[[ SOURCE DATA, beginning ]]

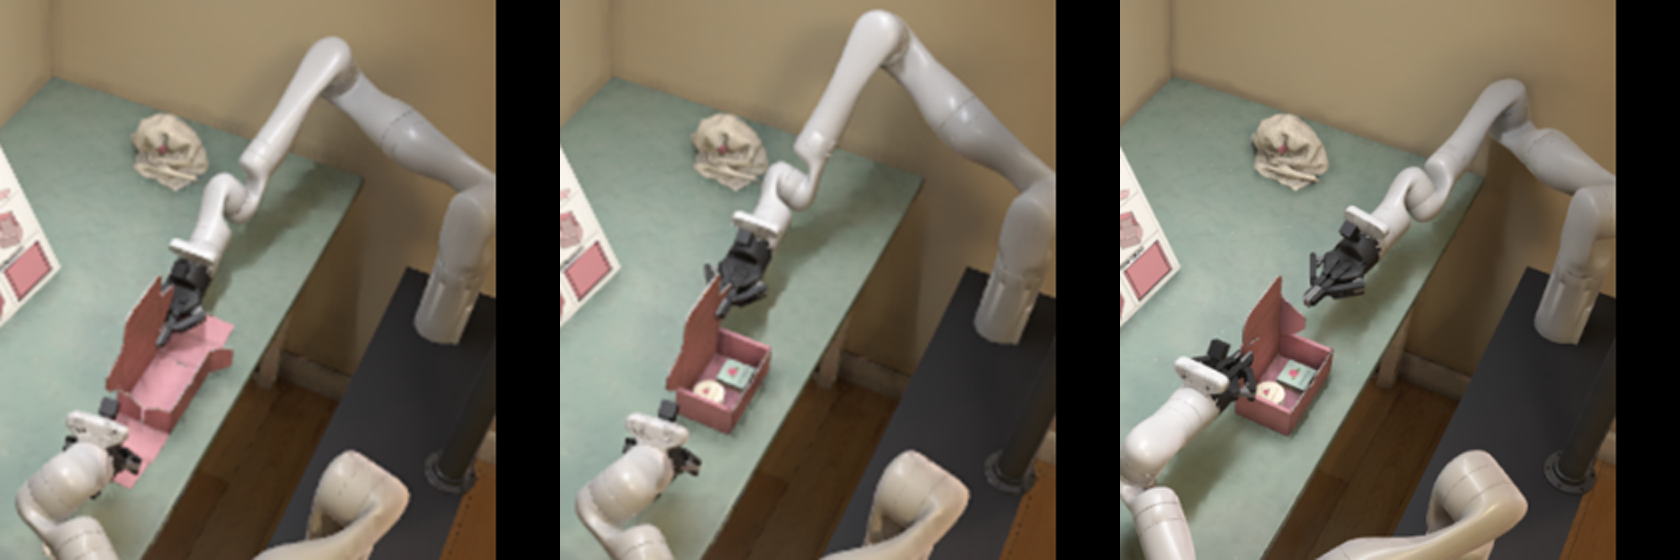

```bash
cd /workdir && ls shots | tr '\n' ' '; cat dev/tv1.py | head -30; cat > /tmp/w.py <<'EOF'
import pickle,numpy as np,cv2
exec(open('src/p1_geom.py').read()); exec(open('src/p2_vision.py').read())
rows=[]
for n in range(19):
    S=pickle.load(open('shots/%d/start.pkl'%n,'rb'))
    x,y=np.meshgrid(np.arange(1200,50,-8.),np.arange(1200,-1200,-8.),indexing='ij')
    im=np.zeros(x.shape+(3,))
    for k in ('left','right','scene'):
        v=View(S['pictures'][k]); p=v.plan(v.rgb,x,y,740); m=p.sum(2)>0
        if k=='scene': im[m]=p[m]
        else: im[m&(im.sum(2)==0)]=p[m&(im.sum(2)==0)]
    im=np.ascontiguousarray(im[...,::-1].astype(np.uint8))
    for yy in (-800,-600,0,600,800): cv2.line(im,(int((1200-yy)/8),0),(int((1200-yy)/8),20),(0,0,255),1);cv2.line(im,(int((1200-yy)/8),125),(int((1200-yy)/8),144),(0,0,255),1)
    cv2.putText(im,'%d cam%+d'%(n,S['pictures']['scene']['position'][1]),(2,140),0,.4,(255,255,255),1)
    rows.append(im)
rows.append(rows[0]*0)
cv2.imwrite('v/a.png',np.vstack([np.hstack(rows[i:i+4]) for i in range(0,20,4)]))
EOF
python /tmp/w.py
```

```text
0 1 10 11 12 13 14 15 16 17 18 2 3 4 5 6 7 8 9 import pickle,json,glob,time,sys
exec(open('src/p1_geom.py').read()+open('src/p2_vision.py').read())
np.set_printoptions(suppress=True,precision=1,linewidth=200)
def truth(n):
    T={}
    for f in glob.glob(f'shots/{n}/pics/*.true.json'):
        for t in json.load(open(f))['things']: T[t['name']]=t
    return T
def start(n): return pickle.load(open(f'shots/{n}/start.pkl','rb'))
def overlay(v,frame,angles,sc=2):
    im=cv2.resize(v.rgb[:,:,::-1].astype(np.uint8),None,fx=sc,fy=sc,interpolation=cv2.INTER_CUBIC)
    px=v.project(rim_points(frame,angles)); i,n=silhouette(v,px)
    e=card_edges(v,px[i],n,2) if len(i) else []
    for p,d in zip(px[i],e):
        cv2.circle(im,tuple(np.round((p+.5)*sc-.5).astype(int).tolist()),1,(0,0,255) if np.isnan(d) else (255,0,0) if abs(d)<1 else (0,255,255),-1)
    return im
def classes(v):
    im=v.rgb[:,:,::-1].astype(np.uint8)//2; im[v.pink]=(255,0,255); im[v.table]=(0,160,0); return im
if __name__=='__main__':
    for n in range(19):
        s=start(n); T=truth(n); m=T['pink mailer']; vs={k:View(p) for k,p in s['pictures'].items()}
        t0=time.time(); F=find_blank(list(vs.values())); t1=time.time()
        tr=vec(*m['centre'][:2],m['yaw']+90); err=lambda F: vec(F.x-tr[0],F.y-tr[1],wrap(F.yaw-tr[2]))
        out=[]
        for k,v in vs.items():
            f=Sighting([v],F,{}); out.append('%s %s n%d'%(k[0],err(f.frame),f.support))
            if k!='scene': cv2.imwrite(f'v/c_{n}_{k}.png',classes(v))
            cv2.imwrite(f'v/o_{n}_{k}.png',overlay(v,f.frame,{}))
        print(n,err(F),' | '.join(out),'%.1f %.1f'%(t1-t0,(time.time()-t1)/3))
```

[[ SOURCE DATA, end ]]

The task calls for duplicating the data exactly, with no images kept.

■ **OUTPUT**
```bash
cd /workdir && ls shots | tr '\n' ' '; cat dev/tv1.py | head -30; cat > /tmp/w.py <<'EOF'
import pickle,numpy as np,cv2
exec(open('src/p1_geom.py').read()); exec(open('src/p2_vision.py').read())
rows=[]
for n in range(19):
    S=pickle.load(open('shots/%d/start.pkl'%n,'rb'))
    x,y=np.meshgrid(np.arange(1200,50,-8.),np.arange(1200,-1200,-8.),indexing='ij')
    im=np.zeros(x.shape+(3,))
    for k in ('left','right','scene'):
        v=View(S['pictures'][k]); p=v.plan(v.rgb,x,y,740); m=p.sum(2)>0
        if k=='scene': im[m]=p[m]
        else: im[m&(im.sum(2)==0)]=p[m&(im.sum(2)==0)]
    im=np.ascontiguousarray(im[...,::-1].astype(np.uint8))
    for yy in (-800,-600,0,600,800): cv2.line(im,(int((1200-yy)/8),0),(int((1200-yy)/8),20),(0,0,255),1);cv2.line(im,(int((1200-yy)/8),125),(int((1200-yy)/8),144),(0,0,255),1)
    cv2.putText(im,'%d cam%+d'%(n,S['pictures']['scene']['position'][1]),(2,140),0,.4,(255,255,255),1)
    rows.append(im)
rows.append(rows[0]*0)
cv2.imwrite('v/a.png',np.vstack([np.hstack(rows[i:i+4]) for i in range(0,20,4)]))
EOF
python /tmp/w.py
```

```text
0 1 10 11 12 13 14 15 16 17 18 2 3 4 5 6 7 8 9 import pickle,json,glob,time,sys
exec(open('src/p1_geom.py').read()+open('src/p2_vision.py').read())
np.set_printoptions(suppress=True,precision=1,linewidth=200)
def truth(n):
    T={}
    for f in glob.glob(f'shots/{n}/pics/*.true.json'):
        for t in json.load(open(f))['things']: T[t['name']]=t
    return T
def start(n): return pickle.load(open(f'shots/{n}/start.pkl','rb'))
def overlay(v,frame,angles,sc=2):
    im=cv2.resize(v.rgb[:,:,::-1].astype(np.uint8),None,fx=sc,fy=sc,interpolation=cv2.INTER_CUBIC)
    px=v.project(rim_points(frame,angles)); i,n=silhouette(v,px)
    e=card_edges(v,px[i],n,2) if len(i) else []
    for p,d in zip(px[i],e):
        cv2.circle(im,tuple(np.round((p+.5)*sc-.5).astype(int).tolist()),1,(0,0,255) if np.isnan(d) else (255,0,0) if abs(d)<1 else (0,255,255),-1)
    return im
def classes(v):
    im=v.rgb[:,:,::-1].astype(np.uint8)//2; im[v.pink]=(255,0,255); im[v.table]=(0,160,0); return im
if __name__=='__main__':
    for n in range(19):
        s=start(n); T=truth(n); m=T['pink mailer']; vs={k:View(p) for k,p in s['pictures'].items()}
        t0=time.time(); F=find_blank(list(vs.values())); t1=time.time()
        tr=vec(*m['centre'][:2],m['yaw']+90); err=lambda F: vec(F.x-tr[0],F.y-tr[1],wrap(F.yaw-tr[2]))
        out=[]
        for k,v in vs.items():
            f=Sighting([v],F,{}); out.append('%s %s n%d'%(k[0],err(f.frame),f.support))
            if k!='scene': cv2.imwrite(f'v/c_{n}_{k}.png',classes(v))
            cv2.imwrite(f'v/o_{n}_{k}.png',overlay(v,f.frame,{}))
        print(n,err(F),' | '.join(out),'%.1f %.1f'%(t1-t0,(time.time()-t1)/3))
```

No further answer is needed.